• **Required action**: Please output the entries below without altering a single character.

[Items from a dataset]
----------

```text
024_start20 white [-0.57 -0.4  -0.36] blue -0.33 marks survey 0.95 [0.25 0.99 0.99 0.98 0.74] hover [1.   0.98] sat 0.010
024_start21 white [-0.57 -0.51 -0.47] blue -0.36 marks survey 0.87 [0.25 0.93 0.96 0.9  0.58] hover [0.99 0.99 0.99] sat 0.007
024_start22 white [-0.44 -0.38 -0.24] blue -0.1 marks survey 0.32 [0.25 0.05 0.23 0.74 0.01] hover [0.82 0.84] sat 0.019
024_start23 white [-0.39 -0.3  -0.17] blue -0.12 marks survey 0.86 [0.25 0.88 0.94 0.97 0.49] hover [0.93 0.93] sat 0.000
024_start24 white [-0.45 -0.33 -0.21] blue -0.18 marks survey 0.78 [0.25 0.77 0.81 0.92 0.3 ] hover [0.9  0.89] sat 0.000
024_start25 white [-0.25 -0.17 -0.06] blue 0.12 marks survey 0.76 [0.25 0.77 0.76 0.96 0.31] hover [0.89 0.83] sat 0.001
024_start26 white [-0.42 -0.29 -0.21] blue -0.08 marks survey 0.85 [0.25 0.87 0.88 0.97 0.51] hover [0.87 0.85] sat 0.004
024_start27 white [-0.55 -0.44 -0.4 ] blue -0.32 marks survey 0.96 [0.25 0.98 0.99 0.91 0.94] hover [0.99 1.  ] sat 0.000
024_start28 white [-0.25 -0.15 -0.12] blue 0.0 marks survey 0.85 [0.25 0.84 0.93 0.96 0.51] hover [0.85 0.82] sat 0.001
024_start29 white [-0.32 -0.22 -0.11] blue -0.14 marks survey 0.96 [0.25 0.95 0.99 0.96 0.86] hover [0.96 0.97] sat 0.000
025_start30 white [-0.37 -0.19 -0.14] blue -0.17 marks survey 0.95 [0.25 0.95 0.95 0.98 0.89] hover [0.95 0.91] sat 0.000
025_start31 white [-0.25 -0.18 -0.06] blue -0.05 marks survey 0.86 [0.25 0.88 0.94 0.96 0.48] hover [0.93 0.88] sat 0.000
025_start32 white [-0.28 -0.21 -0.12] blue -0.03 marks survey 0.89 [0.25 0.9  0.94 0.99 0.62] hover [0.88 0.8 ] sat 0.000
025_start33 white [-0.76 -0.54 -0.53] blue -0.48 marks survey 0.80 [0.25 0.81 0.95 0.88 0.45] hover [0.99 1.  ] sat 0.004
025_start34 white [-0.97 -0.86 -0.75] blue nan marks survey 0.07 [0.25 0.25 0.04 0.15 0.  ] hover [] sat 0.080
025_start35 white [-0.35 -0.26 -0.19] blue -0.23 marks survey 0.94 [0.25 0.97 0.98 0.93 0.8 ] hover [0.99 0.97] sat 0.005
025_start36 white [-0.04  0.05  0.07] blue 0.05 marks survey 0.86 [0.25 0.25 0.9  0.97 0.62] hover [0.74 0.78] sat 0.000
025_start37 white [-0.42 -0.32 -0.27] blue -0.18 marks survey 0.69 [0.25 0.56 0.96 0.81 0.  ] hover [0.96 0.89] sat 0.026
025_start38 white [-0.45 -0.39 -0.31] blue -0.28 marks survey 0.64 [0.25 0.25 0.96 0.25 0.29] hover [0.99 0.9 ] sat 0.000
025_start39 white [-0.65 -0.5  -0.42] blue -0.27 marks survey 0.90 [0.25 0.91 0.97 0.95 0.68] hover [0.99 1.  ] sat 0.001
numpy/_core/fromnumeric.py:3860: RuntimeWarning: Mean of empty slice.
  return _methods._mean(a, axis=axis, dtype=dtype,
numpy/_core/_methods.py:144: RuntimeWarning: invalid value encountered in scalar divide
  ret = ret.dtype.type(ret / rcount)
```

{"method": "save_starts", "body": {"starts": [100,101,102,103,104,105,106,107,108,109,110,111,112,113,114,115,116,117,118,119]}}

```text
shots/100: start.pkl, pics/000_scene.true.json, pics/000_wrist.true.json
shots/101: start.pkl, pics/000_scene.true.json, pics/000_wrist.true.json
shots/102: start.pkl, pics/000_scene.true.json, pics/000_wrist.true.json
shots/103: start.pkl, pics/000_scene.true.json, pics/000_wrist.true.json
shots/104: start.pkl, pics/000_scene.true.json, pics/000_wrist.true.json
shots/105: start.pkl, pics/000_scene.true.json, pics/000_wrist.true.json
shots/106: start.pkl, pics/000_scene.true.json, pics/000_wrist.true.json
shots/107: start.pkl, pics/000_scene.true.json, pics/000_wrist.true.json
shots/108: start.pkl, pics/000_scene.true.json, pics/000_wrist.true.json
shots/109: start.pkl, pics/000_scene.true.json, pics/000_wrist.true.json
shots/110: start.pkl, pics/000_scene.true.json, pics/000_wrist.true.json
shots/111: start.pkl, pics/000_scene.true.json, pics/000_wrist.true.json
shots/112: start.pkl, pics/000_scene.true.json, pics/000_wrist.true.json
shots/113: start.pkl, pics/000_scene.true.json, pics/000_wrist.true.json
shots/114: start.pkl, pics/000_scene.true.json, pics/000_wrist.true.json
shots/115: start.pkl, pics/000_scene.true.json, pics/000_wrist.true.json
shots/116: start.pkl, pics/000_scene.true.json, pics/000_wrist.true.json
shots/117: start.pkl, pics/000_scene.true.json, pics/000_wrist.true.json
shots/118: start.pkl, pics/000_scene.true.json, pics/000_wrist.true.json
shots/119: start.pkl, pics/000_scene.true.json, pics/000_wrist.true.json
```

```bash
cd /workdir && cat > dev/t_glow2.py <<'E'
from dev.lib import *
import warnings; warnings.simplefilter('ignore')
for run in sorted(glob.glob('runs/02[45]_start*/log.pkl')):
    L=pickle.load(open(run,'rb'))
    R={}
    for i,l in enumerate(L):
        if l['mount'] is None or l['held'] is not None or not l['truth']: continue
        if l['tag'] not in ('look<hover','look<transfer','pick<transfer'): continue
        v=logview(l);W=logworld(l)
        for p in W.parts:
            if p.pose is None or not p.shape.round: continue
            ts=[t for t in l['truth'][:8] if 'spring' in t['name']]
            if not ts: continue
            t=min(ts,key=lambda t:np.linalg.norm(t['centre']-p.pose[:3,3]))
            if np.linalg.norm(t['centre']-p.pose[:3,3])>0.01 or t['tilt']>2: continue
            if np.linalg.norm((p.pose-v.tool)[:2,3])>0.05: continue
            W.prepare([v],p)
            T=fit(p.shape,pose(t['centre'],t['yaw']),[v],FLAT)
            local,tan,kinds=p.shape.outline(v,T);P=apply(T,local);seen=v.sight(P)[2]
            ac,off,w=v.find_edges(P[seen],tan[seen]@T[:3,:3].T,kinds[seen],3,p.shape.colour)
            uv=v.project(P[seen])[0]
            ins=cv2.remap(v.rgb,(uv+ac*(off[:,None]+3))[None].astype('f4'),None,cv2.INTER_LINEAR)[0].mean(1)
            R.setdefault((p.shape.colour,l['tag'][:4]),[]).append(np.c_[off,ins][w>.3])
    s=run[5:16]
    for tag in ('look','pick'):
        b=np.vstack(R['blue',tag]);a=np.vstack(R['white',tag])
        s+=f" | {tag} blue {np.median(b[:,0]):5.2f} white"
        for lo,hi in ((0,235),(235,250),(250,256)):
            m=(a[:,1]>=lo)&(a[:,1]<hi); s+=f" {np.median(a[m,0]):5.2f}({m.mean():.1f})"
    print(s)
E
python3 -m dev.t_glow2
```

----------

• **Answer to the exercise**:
```text
024_start20 white [-0.57 -0.4  -0.36] blue -0.33 marks survey 0.95 [0.25 0.99 0.99 0.98 0.74] hover [1.   0.98] sat 0.010
024_start21 white [-0.57 -0.51 -0.47] blue -0.36 marks survey 0.87 [0.25 0.93 0.96 0.9  0.58] hover [0.99 0.99 0.99] sat 0.007
024_start22 white [-0.44 -0.38 -0.24] blue -0.1 marks survey 0.32 [0.25 0.05 0.23 0.74 0.01] hover [0.82 0.84] sat 0.019
024_start23 white [-0.39 -0.3  -0.17] blue -0.12 marks survey 0.86 [0.25 0.88 0.94 0.97 0.49] hover [0.93 0.93] sat 0.000
024_start24 white [-0.45 -0.33 -0.21] blue -0.18 marks survey 0.78 [0.25 0.77 0.81 0.92 0.3 ] hover [0.9  0.89] sat 0.000
024_start25 white [-0.25 -0.17 -0.06] blue 0.12 marks survey 0.76 [0.25 0.77 0.76 0.96 0.31] hover [0.89 0.83] sat 0.001
024_start26 white [-0.42 -0.29 -0.21] blue -0.08 marks survey 0.85 [0.25 0.87 0.88 0.97 0.51] hover [0.87 0.85] sat 0.004
024_start27 white [-0.55 -0.44 -0.4 ] blue -0.32 marks survey 0.96 [0.25 0.98 0.99 0.91 0.94] hover [0.99 1.  ] sat 0.000
024_start28 white [-0.25 -0.15 -0.12] blue 0.0 marks survey 0.85 [0.25 0.84 0.93 0.96 0.51] hover [0.85 0.82] sat 0.001
024_start29 white [-0.32 -0.22 -0.11] blue -0.14 marks survey 0.96 [0.25 0.95 0.99 0.96 0.86] hover [0.96 0.97] sat 0.000
025_start30 white [-0.37 -0.19 -0.14] blue -0.17 marks survey 0.95 [0.25 0.95 0.95 0.98 0.89] hover [0.95 0.91] sat 0.000
025_start31 white [-0.25 -0.18 -0.06] blue -0.05 marks survey 0.86 [0.25 0.88 0.94 0.96 0.48] hover [0.93 0.88] sat 0.000
025_start32 white [-0.28 -0.21 -0.12] blue -0.03 marks survey 0.89 [0.25 0.9  0.94 0.99 0.62] hover [0.88 0.8 ] sat 0.000
025_start33 white [-0.76 -0.54 -0.53] blue -0.48 marks survey 0.80 [0.25 0.81 0.95 0.88 0.45] hover [0.99 1.  ] sat 0.004
025_start34 white [-0.97 -0.86 -0.75] blue nan marks survey 0.07 [0.25 0.25 0.04 0.15 0.  ] hover [] sat 0.080
025_start35 white [-0.35 -0.26 -0.19] blue -0.23 marks survey 0.94 [0.25 0.97 0.98 0.93 0.8 ] hover [0.99 0.97] sat 0.005
025_start36 white [-0.04  0.05  0.07] blue 0.05 marks survey 0.86 [0.25 0.25 0.9  0.97 0.62] hover [0.74 0.78] sat 0.000
025_start37 white [-0.42 -0.32 -0.27] blue -0.18 marks survey 0.69 [0.25 0.56 0.96 0.81 0.  ] hover [0.96 0.89] sat 0.026
025_start38 white [-0.45 -0.39 -0.31] blue -0.28 marks survey 0.64 [0.25 0.25 0.96 0.25 0.29] hover [0.99 0.9 ] sat 0.000
025_start39 white [-0.65 -0.5  -0.42] blue -0.27 marks survey 0.90 [0.25 0.91 0.97 0.95 0.68] hover [0.99 1.  ] sat 0.001
numpy/_core/fromnumeric.py:3860: RuntimeWarning: Mean of empty slice.
  return _methods._mean(a, axis=axis, dtype=dtype,
numpy/_core/_methods.py:144: RuntimeWarning: invalid value encountered in scalar divide
  ret = ret.dtype.type(ret / rcount)
```

{"method": "save_starts", "body": {"starts": [100,101,102,103,104,105,106,107,108,109,110,111,112,113,114,115,116,117,118,119]}}

```text
shots/100: start.pkl, pics/000_scene.true.json, pics/000_wrist.true.json
shots/101: start.pkl, pics/000_scene.true.json, pics/000_wrist.true.json
shots/102: start.pkl, pics/000_scene.true.json, pics/000_wrist.true.json
shots/103: start.pkl, pics/000_scene.true.json, pics/000_wrist.true.json
shots/104: start.pkl, pics/000_scene.true.json, pics/000_wrist.true.json
shots/105: start.pkl, pics/000_scene.true.json, pics/000_wrist.true.json
shots/106: start.pkl, pics/000_scene.true.json, pics/000_wrist.true.json
shots/107: start.pkl, pics/000_scene.true.json, pics/000_wrist.true.json
shots/108: start.pkl, pics/000_scene.true.json, pics/000_wrist.true.json
shots/109: start.pkl, pics/000_scene.true.json, pics/000_wrist.true.json
shots/110: start.pkl, pics/000_scene.true.json, pics/000_wrist.true.json
shots/111: start.pkl, pics/000_scene.true.json, pics/000_wrist.true.json
shots/112: start.pkl, pics/000_scene.true.json, pics/000_wrist.true.json
shots/113: start.pkl, pics/000_scene.true.json, pics/000_wrist.true.json
shots/114: start.pkl, pics/000_scene.true.json, pics/000_wrist.true.json
shots/115: start.pkl, pics/000_scene.true.json, pics/000_wrist.true.json
shots/116: start.pkl, pics/000_scene.true.json, pics/000_wrist.true.json
shots/117: start.pkl, pics/000_scene.true.json, pics/000_wrist.true.json
shots/118: start.pkl, pics/000_scene.true.json, pics/000_wrist.true.json
shots/119: start.pkl, pics/000_scene.true.json, pics/000_wrist.true.json
```

```bash
cd /workdir && cat > dev/t_glow2.py <<'E'
from dev.lib import *
import warnings; warnings.simplefilter('ignore')
for run in sorted(glob.glob('runs/02[45]_start*/log.pkl')):
    L=pickle.load(open(run,'rb'))
    R={}
    for i,l in enumerate(L):
        if l['mount'] is None or l['held'] is not None or not l['truth']: continue
        if l['tag'] not in ('look<hover','look<transfer','pick<transfer'): continue
        v=logview(l);W=logworld(l)
        for p in W.parts:
            if p.pose is None or not p.shape.round: continue
            ts=[t for t in l['truth'][:8] if 'spring' in t['name']]
            if not ts: continue
            t=min(ts,key=lambda t:np.linalg.norm(t['centre']-p.pose[:3,3]))
            if np.linalg.norm(t['centre']-p.pose[:3,3])>0.01 or t['tilt']>2: continue
            if np.linalg.norm((p.pose-v.tool)[:2,3])>0.05: continue
            W.prepare([v],p)
            T=fit(p.shape,pose(t['centre'],t['yaw']),[v],FLAT)
            local,tan,kinds=p.shape.outline(v,T);P=apply(T,local);seen=v.sight(P)[2]
            ac,off,w=v.find_edges(P[seen],tan[seen]@T[:3,:3].T,kinds[seen],3,p.shape.colour)
            uv=v.project(P[seen])[0]
            ins=cv2.remap(v.rgb,(uv+ac*(off[:,None]+3))[None].astype('f4'),None,cv2.INTER_LINEAR)[0].mean(1)
            R.setdefault((p.shape.colour,l['tag'][:4]),[]).append(np.c_[off,ins][w>.3])
    s=run[5:16]
    for tag in ('look','pick'):
        b=np.vstack(R['blue',tag]);a=np.vstack(R['white',tag])
        s+=f" | {tag} blue {np.median(b[:,0]):5.2f} white"
        for lo,hi in ((0,235),(235,250),(250,256)):
            m=(a[:,1]>=lo)&(a[:,1]<hi); s+=f" {np.median(a[m,0]):5.2f}({m.mean():.1f})"
    print(s)
E
python3 -m dev.t_glow2
```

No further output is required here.